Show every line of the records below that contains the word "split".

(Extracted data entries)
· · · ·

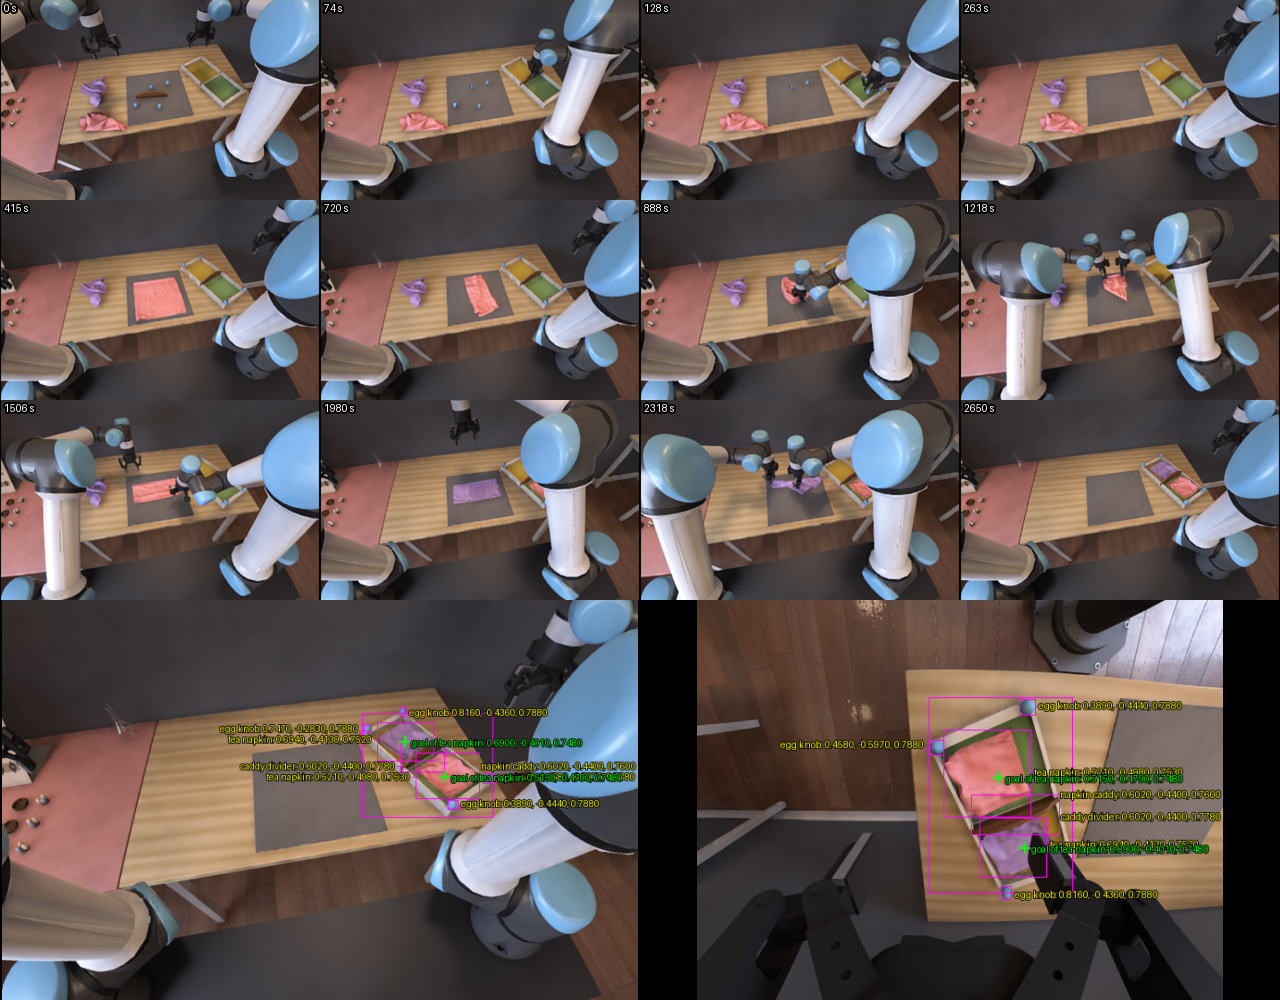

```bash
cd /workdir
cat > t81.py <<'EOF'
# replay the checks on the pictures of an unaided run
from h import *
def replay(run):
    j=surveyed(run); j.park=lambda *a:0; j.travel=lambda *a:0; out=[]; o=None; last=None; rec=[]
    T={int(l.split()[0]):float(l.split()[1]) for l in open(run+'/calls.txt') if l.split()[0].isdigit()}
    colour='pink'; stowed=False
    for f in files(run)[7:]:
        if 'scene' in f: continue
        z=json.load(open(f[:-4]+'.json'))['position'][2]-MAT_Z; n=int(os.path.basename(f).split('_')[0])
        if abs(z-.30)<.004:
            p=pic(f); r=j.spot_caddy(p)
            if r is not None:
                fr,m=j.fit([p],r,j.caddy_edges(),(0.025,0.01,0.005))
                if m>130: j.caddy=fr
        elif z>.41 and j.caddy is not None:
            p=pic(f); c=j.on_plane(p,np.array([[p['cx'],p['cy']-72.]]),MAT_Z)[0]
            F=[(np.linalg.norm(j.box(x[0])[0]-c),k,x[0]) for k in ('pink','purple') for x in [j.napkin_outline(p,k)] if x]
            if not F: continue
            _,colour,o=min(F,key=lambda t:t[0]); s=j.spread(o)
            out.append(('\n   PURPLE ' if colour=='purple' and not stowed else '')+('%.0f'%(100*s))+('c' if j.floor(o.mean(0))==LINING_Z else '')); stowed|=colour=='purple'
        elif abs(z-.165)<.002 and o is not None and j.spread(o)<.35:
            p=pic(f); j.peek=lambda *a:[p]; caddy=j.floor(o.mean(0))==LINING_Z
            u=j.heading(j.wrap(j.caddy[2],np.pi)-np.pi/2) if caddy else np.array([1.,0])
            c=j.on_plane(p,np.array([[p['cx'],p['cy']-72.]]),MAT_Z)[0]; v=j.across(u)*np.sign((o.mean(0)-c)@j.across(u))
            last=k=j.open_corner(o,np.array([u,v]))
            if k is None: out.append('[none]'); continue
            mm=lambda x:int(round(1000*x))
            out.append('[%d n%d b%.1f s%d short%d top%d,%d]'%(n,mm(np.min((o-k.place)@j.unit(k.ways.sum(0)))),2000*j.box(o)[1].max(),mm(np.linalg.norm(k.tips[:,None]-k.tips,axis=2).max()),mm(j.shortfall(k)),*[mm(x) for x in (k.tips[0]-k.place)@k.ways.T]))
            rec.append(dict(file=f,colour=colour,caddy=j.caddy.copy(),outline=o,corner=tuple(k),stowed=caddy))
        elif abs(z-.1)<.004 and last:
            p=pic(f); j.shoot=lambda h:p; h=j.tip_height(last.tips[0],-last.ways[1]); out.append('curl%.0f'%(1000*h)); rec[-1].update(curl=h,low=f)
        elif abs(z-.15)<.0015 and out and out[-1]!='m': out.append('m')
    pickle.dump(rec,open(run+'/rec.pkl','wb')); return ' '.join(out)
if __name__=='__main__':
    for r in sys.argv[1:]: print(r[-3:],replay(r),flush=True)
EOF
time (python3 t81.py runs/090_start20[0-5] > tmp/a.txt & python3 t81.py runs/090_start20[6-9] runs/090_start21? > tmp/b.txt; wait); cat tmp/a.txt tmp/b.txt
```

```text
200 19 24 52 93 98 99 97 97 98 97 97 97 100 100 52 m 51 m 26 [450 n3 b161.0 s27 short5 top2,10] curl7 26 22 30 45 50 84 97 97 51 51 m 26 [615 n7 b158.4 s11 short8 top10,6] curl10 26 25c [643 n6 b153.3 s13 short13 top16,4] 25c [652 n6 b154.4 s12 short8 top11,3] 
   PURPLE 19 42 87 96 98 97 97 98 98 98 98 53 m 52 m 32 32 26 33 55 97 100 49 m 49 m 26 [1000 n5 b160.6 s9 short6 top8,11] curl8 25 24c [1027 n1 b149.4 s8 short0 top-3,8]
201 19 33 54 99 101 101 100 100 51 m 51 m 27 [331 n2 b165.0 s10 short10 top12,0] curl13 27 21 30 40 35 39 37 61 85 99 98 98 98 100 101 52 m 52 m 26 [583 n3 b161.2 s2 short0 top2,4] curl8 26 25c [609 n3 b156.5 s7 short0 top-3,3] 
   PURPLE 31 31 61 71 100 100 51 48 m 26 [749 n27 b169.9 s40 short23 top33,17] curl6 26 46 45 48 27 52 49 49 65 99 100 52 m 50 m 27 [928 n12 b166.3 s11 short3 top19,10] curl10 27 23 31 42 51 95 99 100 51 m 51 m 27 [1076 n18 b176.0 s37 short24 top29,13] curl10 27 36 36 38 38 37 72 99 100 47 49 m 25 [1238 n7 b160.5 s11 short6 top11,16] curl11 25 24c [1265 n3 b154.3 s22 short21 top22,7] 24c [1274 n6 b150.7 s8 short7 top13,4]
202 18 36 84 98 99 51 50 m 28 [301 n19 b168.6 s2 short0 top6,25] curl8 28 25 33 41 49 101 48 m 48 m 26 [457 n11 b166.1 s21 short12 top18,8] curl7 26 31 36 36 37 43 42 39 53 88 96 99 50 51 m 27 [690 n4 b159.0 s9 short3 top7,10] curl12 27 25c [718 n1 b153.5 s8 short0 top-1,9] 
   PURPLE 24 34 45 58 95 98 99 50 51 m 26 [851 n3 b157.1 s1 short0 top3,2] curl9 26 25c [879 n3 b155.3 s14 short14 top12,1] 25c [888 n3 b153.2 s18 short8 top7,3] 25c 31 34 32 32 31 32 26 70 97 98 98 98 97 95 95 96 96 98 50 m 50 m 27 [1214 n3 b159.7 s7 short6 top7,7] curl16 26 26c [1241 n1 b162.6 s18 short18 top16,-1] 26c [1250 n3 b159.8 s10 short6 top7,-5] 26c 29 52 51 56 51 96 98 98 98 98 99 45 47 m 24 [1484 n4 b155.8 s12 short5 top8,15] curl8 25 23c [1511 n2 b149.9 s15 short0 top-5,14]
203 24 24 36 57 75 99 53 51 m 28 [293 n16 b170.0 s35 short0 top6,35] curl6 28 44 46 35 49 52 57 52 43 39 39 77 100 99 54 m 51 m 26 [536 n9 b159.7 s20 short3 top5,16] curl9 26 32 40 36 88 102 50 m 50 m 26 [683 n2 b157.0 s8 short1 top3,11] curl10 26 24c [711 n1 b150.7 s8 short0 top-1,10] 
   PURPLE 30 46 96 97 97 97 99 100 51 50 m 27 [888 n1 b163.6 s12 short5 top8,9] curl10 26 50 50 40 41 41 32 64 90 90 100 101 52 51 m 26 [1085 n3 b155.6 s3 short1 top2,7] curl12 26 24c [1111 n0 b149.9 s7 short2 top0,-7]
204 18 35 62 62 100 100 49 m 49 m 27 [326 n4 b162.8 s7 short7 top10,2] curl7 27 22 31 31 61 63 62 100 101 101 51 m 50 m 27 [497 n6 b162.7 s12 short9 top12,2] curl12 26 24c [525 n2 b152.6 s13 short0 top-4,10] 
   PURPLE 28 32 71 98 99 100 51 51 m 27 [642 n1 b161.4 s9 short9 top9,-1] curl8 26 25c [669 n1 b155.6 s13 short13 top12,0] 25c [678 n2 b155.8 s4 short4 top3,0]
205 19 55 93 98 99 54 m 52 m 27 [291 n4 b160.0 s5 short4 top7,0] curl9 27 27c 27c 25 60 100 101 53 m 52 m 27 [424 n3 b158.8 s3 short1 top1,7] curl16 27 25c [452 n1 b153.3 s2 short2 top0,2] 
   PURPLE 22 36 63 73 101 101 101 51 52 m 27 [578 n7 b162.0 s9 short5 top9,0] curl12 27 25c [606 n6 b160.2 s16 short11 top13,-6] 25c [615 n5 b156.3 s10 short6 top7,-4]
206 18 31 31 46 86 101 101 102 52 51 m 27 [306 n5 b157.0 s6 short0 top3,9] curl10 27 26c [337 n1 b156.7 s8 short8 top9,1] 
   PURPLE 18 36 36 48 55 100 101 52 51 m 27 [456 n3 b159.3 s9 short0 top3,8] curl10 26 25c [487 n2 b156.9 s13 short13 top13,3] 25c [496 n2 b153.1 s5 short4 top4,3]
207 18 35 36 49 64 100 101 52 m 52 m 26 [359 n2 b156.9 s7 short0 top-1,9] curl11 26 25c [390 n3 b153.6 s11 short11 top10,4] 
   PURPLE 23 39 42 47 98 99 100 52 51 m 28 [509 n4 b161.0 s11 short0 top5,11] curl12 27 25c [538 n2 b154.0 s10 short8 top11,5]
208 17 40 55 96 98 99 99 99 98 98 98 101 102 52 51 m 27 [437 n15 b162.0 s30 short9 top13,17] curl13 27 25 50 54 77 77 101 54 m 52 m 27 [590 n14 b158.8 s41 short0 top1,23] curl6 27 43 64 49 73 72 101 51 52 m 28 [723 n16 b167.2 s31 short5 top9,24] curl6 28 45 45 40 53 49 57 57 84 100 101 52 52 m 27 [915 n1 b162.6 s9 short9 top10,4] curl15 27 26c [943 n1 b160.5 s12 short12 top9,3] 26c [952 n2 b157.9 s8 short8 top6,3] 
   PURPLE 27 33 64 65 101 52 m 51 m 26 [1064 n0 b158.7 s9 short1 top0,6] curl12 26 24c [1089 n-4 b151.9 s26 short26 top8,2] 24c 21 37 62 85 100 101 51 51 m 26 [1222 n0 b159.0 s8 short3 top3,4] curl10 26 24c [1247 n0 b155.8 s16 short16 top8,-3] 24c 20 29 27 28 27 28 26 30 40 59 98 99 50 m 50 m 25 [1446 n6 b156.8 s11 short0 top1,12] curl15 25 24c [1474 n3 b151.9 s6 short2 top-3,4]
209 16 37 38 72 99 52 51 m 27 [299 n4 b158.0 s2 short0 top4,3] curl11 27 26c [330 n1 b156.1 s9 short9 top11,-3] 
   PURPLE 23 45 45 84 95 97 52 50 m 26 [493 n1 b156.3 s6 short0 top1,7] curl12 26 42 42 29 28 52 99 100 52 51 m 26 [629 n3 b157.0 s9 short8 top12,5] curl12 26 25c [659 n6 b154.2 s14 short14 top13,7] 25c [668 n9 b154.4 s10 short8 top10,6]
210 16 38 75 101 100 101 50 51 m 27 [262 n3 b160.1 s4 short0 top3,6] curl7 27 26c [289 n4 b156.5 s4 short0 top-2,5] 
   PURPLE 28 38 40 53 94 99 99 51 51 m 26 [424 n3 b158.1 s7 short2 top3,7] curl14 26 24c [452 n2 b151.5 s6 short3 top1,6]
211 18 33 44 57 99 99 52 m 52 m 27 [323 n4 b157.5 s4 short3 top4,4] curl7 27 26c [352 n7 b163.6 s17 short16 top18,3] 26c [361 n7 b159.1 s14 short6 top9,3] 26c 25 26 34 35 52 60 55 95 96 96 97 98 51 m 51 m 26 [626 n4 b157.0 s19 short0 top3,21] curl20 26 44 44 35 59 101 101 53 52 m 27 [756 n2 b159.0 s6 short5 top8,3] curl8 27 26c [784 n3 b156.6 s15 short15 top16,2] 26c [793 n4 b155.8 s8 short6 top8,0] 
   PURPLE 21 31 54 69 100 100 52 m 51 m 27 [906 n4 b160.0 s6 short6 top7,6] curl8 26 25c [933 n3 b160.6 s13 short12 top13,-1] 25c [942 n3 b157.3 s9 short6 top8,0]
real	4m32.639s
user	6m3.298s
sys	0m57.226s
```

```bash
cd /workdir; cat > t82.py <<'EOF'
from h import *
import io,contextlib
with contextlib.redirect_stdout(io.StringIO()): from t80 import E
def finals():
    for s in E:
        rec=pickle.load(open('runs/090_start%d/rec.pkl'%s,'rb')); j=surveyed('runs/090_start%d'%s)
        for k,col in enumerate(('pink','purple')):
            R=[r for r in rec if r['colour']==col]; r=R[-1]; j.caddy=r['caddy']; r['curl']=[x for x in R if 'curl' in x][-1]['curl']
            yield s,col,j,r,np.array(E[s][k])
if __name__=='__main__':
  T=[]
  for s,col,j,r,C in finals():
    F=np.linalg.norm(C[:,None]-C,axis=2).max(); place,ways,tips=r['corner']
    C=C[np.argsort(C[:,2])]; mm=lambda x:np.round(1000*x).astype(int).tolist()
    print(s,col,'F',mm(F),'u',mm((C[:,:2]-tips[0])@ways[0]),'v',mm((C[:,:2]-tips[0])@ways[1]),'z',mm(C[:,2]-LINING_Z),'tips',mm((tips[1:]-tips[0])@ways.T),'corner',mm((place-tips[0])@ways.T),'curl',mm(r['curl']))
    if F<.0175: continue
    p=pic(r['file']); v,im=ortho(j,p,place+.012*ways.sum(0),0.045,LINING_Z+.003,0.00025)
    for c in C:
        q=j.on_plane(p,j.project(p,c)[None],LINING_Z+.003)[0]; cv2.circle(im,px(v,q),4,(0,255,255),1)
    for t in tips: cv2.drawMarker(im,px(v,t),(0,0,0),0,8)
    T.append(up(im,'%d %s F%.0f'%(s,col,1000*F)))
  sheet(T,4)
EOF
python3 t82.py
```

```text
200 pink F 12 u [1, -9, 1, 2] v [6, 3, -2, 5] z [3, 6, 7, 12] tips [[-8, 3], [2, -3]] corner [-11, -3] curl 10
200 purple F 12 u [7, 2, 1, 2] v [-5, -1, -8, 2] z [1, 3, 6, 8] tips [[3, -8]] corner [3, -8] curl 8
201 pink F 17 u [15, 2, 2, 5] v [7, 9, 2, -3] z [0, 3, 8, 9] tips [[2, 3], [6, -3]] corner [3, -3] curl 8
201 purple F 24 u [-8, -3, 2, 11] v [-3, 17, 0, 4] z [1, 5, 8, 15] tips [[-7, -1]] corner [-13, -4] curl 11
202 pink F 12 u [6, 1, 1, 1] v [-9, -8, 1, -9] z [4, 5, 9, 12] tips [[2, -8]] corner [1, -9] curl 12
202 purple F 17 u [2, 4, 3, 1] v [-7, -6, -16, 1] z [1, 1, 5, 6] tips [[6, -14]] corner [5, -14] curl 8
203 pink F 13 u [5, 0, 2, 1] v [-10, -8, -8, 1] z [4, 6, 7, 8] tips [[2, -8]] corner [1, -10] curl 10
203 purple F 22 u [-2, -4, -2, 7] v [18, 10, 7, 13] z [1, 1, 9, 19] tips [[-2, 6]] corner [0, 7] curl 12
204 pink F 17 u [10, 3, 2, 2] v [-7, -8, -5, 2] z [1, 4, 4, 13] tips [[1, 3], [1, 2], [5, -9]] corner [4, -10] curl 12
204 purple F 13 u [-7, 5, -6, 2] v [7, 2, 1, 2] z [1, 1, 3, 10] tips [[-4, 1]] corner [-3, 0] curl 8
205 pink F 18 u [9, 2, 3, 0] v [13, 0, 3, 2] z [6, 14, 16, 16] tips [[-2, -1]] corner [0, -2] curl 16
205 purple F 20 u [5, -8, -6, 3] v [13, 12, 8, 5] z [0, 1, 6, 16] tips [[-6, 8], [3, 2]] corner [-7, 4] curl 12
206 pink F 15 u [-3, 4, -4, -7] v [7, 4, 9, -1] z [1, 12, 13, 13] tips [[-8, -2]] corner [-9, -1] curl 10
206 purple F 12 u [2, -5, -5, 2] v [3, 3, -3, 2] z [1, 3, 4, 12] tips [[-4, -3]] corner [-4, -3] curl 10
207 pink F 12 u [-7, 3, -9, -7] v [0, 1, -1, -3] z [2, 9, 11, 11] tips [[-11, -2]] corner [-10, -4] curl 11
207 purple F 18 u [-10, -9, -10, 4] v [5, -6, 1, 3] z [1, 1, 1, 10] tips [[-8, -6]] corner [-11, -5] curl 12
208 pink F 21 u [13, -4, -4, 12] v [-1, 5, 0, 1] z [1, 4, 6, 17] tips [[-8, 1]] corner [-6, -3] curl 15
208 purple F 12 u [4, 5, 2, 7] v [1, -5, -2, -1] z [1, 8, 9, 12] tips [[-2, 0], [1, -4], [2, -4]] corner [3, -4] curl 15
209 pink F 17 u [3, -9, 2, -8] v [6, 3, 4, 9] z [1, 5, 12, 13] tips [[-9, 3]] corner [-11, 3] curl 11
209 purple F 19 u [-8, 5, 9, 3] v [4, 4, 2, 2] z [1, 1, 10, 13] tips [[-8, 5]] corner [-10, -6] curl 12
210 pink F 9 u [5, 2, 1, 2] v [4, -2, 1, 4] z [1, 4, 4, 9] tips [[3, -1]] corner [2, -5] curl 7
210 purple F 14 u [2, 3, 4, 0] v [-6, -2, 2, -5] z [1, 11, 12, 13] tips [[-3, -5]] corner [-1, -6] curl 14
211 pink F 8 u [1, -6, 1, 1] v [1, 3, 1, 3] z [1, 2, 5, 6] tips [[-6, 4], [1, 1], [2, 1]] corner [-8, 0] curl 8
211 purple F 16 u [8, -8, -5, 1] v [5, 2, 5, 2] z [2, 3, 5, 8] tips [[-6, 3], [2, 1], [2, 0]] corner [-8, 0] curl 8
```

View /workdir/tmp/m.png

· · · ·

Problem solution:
    T={int(l.split()[0]):float(l.split()[1]) for l in open(run+'/calls.txt') if l.split()[0].isdigit()}
        z=json.load(open(f[:-4]+'.json'))['position'][2]-MAT_Z; n=int(os.path.basename(f).split('_')[0])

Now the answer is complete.